Talk consists of four distinct layers of code:
- Plugin API
Talk plugins deliver the features and functionality that can be changed or removed. Much of the default functionality is delivered by core plugins allowing developers to have control over any non-essential functionality.
Talk plugins interact exclusively with the Plugin API. Maintaining this layer of separation between plugins and core allows us to consciously design the api that we want it publish to plugin authors. We can then expose just the elements of core that make sense and maintain that contract as core changes.
Talk core consists of architecture and functionality that deliver stability, security, scalability, extendability, etc… In addition, the Core contains features and functionality that is essential to the operation of Talk as a product.
Our goal is to continually extend our plugin infrastructure making the Core as pluggable as possible. Ultimately, a day may come where the Core of Talk is simply a framework for delivering a certain flavor of web applications.

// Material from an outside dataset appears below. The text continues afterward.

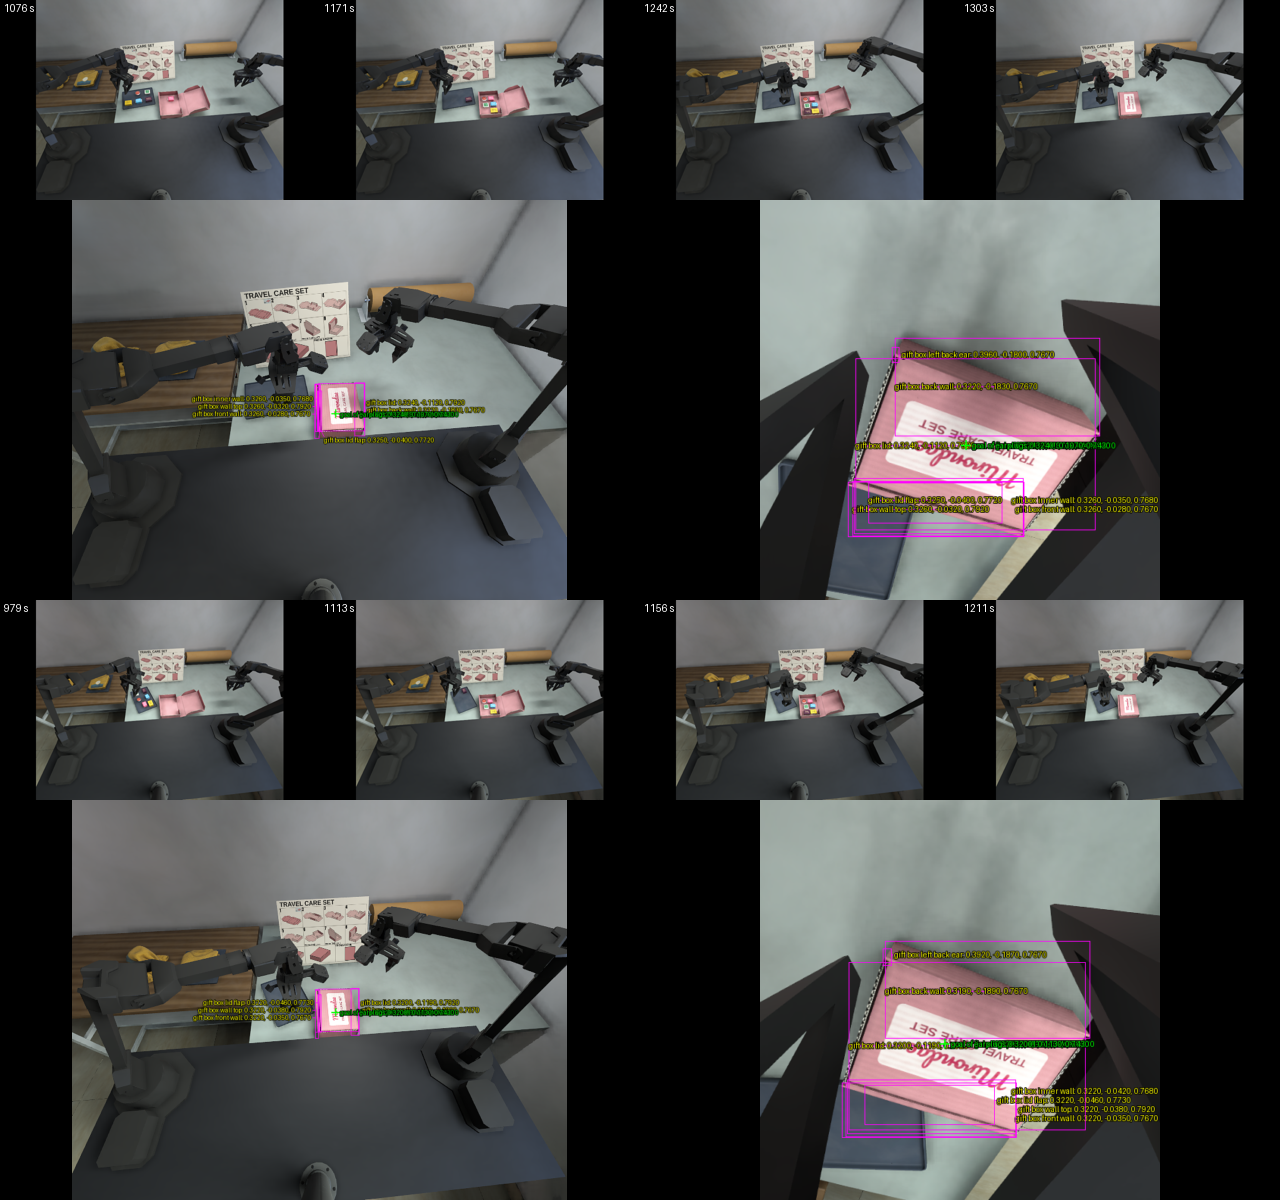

Talk ships with a cli tool that exposes functionality to the command line. We seek to provide cli functionality for all features that could need to be accomplished programmatically or prior to the server’s startup.
Thinking about Plugins, the Plugin API and Core?
The following is a template for a thought process that may help clarify your ideas against the backdrop of Talk’s architecture.
Think of a feature or capability. It could be something that’s already in Talk or not. It could be something you want to build, or something you’d think would be a terrible idea. The important part here is to have something to interrogate.
Now, ask these questions:
Is it a Plugin?
Most work for Talk happens in the Plugin space. If the answers to any of these questions is Yes, then you’re thinking of a Plugin.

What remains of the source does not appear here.